Англичанин этот был хороший человек,-- продолжала она, помолчав в воспоминаниях,-- не даром я его пожалела. Я потом с ним два месяца жила и даже в Афины с ним уехала, потому что его, от скандала, в Афины на службу перевели, в наказание, что нанес срам посольству. Влюблен он был в меня, как лунатик в луну. Если бы я хотела, то легко могла бы даже и оженить его на себе,-- даром, что он капиталист и знатного рода. Ну -- женить не женить... пожалуй, родня вступилась бы, на дыбы поднялась бы... а, во всяком случае, каким-нибудь способом связать себя с ним на всю жизнь -- были шансы. Ведь и теперь, если мне уж очень плохо приходится, то стоит лишь телеграфировать: "Пришлите денег!" -- сейчас же выручает... Я этим редко пользуюсь, потому что имею совесть и достаточно горда -- не хочу никому быть обязанною, покуда я в состоянии работать. Но -- что он помнит и хорошие чувства ко мне сохранил -- это факт.

-- Отчего же, все-таки, вы не вышли за него, если могли? Не нравился, что ли?

-- Нет, не то, чтобы не нравился, хотя -- разумеется -- влюблена в него я не была ни чуточки... Но, знаете, совестно было: правда, он пьяница, но все же хороший человек, из общества, с карьерою, семья у него родовитая и прекраснейшая,-- что же мне, проститутке, губить его и вешаться ему камнем на шею? Ведь я же знаю себя: надолго я в порядочной жизни удержаться не могу -- потянет меня назад, в вертепы-то наши... Испробовала не раз. Помните нашу встречу в К.? Ожидали ли вы после того встретить меня под гостеприимным кровом Фузинати?

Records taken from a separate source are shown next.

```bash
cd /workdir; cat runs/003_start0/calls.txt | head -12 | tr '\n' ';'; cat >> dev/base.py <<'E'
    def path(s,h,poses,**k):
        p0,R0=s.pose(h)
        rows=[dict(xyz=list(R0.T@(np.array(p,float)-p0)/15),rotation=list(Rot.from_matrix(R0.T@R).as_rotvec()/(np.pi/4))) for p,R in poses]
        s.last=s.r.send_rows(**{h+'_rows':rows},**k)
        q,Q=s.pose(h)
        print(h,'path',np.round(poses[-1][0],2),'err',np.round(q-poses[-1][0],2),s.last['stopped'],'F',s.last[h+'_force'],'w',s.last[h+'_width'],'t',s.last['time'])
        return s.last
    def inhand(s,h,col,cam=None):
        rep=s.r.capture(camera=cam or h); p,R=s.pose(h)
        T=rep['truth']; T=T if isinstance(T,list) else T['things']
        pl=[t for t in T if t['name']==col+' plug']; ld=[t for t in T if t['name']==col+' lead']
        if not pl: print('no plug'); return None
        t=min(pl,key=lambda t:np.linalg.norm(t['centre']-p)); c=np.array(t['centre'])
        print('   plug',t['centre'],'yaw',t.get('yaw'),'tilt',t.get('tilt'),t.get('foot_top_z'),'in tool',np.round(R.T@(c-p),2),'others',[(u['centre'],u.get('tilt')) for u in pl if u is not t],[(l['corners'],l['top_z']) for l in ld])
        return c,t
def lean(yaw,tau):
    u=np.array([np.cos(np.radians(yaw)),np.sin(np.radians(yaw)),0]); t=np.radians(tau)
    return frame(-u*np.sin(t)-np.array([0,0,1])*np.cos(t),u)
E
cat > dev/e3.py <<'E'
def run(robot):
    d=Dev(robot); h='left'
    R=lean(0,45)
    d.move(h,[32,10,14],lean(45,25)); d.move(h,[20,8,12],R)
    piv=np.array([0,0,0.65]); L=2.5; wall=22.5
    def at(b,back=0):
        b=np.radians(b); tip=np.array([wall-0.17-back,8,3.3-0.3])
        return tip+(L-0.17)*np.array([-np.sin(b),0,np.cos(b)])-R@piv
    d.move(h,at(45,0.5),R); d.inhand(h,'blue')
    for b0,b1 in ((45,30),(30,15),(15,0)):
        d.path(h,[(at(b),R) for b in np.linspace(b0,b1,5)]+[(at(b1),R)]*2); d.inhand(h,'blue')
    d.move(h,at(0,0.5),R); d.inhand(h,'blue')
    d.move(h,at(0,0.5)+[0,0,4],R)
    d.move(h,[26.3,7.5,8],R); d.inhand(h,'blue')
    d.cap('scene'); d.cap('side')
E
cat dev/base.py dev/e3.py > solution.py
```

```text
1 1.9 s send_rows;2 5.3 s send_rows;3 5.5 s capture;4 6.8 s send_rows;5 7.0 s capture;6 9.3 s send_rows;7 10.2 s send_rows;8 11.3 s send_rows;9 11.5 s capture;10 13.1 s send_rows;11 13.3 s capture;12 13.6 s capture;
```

-- Да! Удивили вы меня вчера немало!

-- Когда стряслась вся эта флорентийская драма моя с Джанни, мне было двадцать восемь лет. В эти годы женщина должна понимать себя, потому что жизнь ее исполнилась: подержится еще несколько годков на уровне, которого достигла, а потом пойдет не вверх, но вниз, не на приход, а на убыль. И вот еще там, во Флоренции, лежа в больнице, надумалась я о себе и дала себе две клятвы: первую -- что никогда у меня больше не будет этого проклятия нашего профессионального -- сутенера, а вторую -- что, если кто меня начнет сбивать к возврату в так называемую честную жизнь, то пошлю я его ко всем чертям-дьяволам, и уши запсну, и слушать не стану. Потому что -- уже довольно! И возвращалась, и возвращали! И -- что людям жизни на этом пустом деле я испортила! И сколько раз самое себя видела на краю смертной гибели! Соблазн -- насчет англичанина -- был самый сильный: понимаете, какова возможность,-- из девок-то да, черт возьми, в леди! Однако устояла: чуть стали мне мутить голову перспективы эти,-- сбежала из отеля, села в Пирее на пароход и -- в Константинополе -- закабалилась фактору... Так-то вернее! А в Константинополе я встретилась и подружилась вот с нею,-- кивнула она на Саломею,-- и она помогла мне сдержать первую мою клятву. С ее характером и кулаком сутенеры нам не нужны.